Le droit à l'indignation

Ce journal a pour vocation de combattre la résignation et de proclamer le droit à une saine indignation. Inutile peut-être, mais néanmoins nécessaire, pour ne pas se laisser happer par ce que l'on veut nous présenter comme normal, pour résister, par le verbe seul, à la fatigue de la langue et des mots. Ce lieu n'est pas celui des propositions constructives, mais de la rhétorique, parfois enflammée, parfois facile, toujours sincère; le lieu de la colère, qui ouvre le débat au lieu de l'enterrer. Indignons-nous, mes amis, utilisons ce droit qui ne coûte rien et que personne, pour l'instant, ne peut nous retirer!

dimanche 16 mai 2010

Désert urbain

La ville du futur est dans tous les esprits. On parle du Grand Paris, de l'extension du tramway, de la rénovation du forum des Halles, des normes de construction et d'isolation des logements. La ville du futur sera plus verte, plus propre, plus fluide. Elle tiendra compte du rythme des saisons. On la verra fleurir au printemps, et l'hiver la trouvera plus modeste, plus humble. Ses avenues boisées seront parcourues par des rames silencieuses, rapides et efficaces, telles des anguilles mues par le seul pouvoir de leur électricité. Ses immeubles seront bas, fonctionnels, moins gourmands en énergie. On rénovera les façades, on empêchera les voitures de venir gâter la beauté du centre-ville. On entendra à nouveau les oiseaux, perchés dans les arbres plantés à des endroits stratégiques. Il y aura partout des stations de vélos, chacun pourra quand il le souhaite emprunter une voiture en libre-service, les lignes automatisées du métro mettront les voyageurs à l'abri des aléas du climat social. La Seine perdra son trouble, on lui rendra sa clarté, peut-être même parviendra-t-on à y faire revenir quelques poissons qui allègrement feront des cabrioles sous les arches bienveillantes du Pont-Neuf. Du monde entier, les gens viendront voir cette merveille, Paris enfin re-née, rendue à sa splendeur d'antan. Attractive à nouveau.

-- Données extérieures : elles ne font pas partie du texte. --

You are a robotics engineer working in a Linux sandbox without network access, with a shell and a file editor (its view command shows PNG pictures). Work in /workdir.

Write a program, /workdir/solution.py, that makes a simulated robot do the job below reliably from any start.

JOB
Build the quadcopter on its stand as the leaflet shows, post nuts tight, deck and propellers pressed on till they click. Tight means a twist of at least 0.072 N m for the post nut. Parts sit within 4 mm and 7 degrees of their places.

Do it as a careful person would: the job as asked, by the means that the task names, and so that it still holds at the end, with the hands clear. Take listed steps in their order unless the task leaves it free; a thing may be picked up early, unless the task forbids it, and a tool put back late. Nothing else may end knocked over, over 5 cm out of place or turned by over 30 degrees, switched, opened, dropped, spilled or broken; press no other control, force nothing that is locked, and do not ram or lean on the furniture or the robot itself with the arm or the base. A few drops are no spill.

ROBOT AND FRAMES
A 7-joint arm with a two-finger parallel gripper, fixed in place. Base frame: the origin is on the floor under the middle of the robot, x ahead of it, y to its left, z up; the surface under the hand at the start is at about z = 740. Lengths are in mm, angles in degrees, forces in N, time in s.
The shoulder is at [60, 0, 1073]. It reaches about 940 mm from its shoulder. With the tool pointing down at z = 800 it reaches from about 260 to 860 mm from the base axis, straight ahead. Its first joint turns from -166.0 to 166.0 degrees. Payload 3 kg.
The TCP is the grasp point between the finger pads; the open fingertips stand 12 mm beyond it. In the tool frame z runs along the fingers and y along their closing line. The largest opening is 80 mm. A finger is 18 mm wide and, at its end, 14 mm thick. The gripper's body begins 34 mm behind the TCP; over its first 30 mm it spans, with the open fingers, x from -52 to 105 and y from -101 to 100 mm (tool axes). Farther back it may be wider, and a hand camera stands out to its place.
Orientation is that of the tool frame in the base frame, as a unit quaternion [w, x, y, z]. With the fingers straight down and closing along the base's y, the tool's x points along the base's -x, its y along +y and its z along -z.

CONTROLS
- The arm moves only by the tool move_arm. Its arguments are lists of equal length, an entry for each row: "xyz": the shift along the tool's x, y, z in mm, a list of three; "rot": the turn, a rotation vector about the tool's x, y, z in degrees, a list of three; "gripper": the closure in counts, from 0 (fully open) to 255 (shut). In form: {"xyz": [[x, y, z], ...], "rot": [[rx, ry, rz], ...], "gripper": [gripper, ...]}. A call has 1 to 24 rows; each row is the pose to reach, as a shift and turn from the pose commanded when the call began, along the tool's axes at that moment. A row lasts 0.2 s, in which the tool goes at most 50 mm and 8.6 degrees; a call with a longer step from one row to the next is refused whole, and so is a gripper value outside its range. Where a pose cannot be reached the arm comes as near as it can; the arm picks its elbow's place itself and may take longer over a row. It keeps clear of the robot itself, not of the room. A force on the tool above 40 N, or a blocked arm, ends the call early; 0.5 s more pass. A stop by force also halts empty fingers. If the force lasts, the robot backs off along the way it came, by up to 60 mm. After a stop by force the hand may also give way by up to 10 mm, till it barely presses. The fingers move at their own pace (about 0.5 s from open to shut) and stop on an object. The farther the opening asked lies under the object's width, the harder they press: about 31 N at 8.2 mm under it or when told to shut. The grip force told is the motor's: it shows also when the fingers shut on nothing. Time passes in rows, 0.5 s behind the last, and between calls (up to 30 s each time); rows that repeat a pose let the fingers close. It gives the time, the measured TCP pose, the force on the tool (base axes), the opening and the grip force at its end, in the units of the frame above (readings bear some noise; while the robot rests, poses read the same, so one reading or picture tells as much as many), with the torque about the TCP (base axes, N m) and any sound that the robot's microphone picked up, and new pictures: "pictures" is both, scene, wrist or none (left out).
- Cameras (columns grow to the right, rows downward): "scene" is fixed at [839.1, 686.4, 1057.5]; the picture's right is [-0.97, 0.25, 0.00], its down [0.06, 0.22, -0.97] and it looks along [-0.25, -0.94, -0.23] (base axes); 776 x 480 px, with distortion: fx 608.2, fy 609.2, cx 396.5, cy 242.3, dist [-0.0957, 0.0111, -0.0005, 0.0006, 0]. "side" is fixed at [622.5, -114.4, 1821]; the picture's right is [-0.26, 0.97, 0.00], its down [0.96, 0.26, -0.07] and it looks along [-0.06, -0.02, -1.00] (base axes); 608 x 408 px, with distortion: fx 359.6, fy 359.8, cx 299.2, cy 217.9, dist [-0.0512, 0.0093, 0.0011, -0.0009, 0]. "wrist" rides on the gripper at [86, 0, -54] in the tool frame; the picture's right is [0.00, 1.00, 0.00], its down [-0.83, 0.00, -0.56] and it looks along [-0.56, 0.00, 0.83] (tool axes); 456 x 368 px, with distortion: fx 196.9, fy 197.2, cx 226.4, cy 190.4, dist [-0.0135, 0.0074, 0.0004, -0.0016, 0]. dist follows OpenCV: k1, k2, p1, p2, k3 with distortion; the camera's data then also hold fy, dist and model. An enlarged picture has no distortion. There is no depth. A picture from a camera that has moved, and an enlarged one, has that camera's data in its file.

Mais qui parcourera les rues coquettes, qui flânera sur les vélos, qui entrera dans les magasins aux rayonnages bien fournis? Les immeubles impeccablement rénovés abriteront des bureaux, ou des appartements saucissonnés pour en faire autant de studios, plus rentables, plus faciles à louer. Les grands appartements ne pourront plus être occupés que par des millionnaires qui en feront usage quelques semaines par an, avant de s'envoler pour leurs autres propriétés. Ceux qui un jour, peut-être, avaient espéré habiter dans la ville, y fonder une famille, s'appuyant innocemment sur leurs seuls revenus, auront depuis bien longtemps quitté ses abords proprets pour ceux, moins onéreux, de la très large périphérie. Dans les studios, on trouvera des étudiants fortunés, des cadres célibataires, des "turbo-travailleurs" louant la piaule à la nuit. Bien sûr, il y aura quelques HLM où l'on emmènera les caméras pendant les campagnes électorales, car après tout, il faut bien justifier la dépense publique. 

Que la ville sera belle, alors! On viendra la voir, le weekend, parcourir ses rues, visiter ses musées, s'asseoir dans ses cafés. On se réjouira de ce trésor national, ainsi préservé, mis sous cloche pour que personne ne puisse le déflorer. On aurait bien voulu y habiter, mais l'on se rend bien compte que ce n'est pas possible. Il faut bien s'accommoder de sa situation. Et puis, on a des goût de luxe. On aimerait vivre dans plus de 45 mètres carrés, sans avoir trop de fuites dans le plafond ni trop de souris dans les murs. On voudrait éviter de s'endetter sur cinquante ans, ou de dépenser les trois quart de son salaire en loyer. 

Alors, c'est évident; la ville du futur n'est pas pour nous.